Problem with MDX calculated member

  • Hi

    I'm not that experienced in MDX, and having some trouble with a query I'm writing.

    Here it is:

    WITH

    MEMBER Measures.GIDCount

    AS

    COUNT(

    NONEMPTY(

    ([Dim Employees].[GlobalID].Members-

    [Dim Employees].[GlobalID].[All]),

    ([Measures].[Outliers - ACD Calls],

    [Dim Phone Logins].CurrentMember)

    )

    )

    SELECT

    {Measures.GIDCount,

    [Measures].[Outliers - ACD Calls]} ON 0,

    NONEMPTY

    (

    (

    [Dim Phone Logins].[Phone Logins].Members

    - [Dim Phone Logins].[Phone Logins].[All]

    --[Dim Phone Logins].[Phone Logins].[Phone Login].&[874007]

    )

    *

    ([Dim Employees].[GlobalID].Members

    - [Dim Employees].[GlobalID].[All])

    ,

    [Measures].[Outliers - ACD Calls]

    )

    ON 1

    FROM [TheCube]

    WHERE

    (

    [Dim Call Distributors].[Call Distributors].[Call Distributor].&[88],

    [Dim Call Routes].[Call Routes].&[335361],

    [Dim Local Time].[Local Time].[Days].&[20150501]

    )

    You can see that on the Rows (1) axis, I'm cross-joining the members of two dimensions (PhoneLogin and GlobalID), and getting rid of the combinations that don't have any value for the measure concerned.

    On the 0 axis, I show the measure value.

    The purpose of the query is to work out where one member from PhoneLogin has data (within the slice) for more than one GlobalID. This is a data problem which I'm trying to diagnose and debug.

    So I have this calculated member that counts the non-empty (on the basis of the measure) GlobalIDs for the current PhoneLogin (again, within the slice).

    Here's the problem.

    a) When I test this with one member from PHoneLogins (you can see this commented out), it comes back blindingly fast with the correct values.

    b) When I test it with the entire PhoneLogins dimension, but without the calculated member, again it works blindingly fast: out of c. 600,000 members in dimension PHoneLogin, and c. 300,000 members in dimension GlobalID, it returns just the 400 or so rows that matter.

    c) When I test it with the entire Phone Logins dimension, and with the calculated member, it just runs and never finishes.

    What am I doing wrong?

    thanks for any ideas!

  • First, let's correct some dimensionality issues. Instead of doing the following:

    [Dim Phone Logins].[Phone Logins].Members - [Dim Phone Logins].[Phone Logins].[All]

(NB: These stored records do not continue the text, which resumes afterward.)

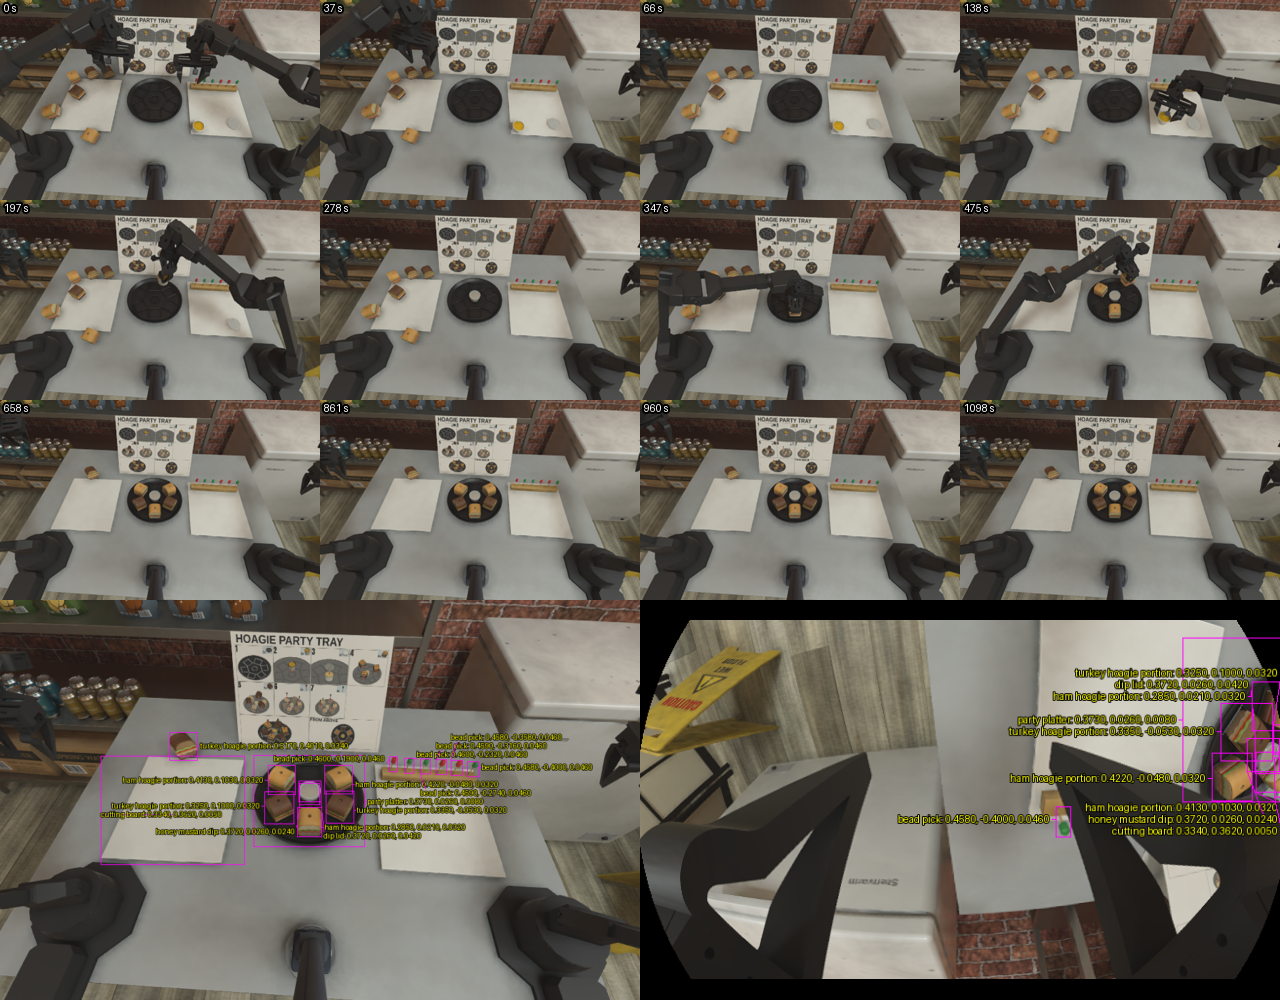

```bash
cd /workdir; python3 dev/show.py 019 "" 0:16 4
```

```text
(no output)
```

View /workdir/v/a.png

    Just step one level down:

    [Dim Phone Logins].[Phone Logins].[Phone Logins]

    The real issue with your query is the calculated member. Imagine it as a pseudo-cursor, executing for every combination of Phone ID and Employee Global ID. While you are attempting to make the calculation aware of where you currently are in the Phone Logins dimension (one level too high in the attribute hierarchy though), you are not doing the same for the Employee dimension.

    In my opinion, your calculated member should look something like this:

    count

    (

    nonempty

    (

    {[Dim Employees].[GlobalID].[GlobalID].currentmember}

    * {[Dim Phone Logins].[Phone Logins].[Phone Logins].currentmember}

    ,[Measures].[Outliers - ACD Calls]

    )

    )

    The above will only work for a query that returns the members of these 2 dimension attributes, otherwise there may not be a "currentmember". If you envision excluding one of these attributes from the query at some point, you may need to step down to the appropriate level by using the descendants() function.

    Not knowing exactly what your cube structure looks like, are you not trying to return a count of fact rows here? If so, you could simplify the calculated member as follows (which will work for all combinations of dimensional attributes):

    count

    (

    [Measures].[Outliers - ACD Calls]

    )

    Hope the above helps...and hope I didn't miss anything syntax-wise. Please post the solution once you have it working.

  • Hi

    Thanks for your reply.

    You've picked out the problems in the MDX I wrote, and I'm looking forward to trying out your suggestions on Tuesday when I'm back at work.

    The problem is that I'm deliberately trying to aggregate the set in 2 ways at once in one query:

    1. By PhoneLogin, Employee, for the measure total; and

    2. By PhoneLogin only, to count the distinct instances of Employee per PhoneLogin (more than one per PhoneLogin is bad, I want to highlight these cases, and perhaps develop the query to return only them).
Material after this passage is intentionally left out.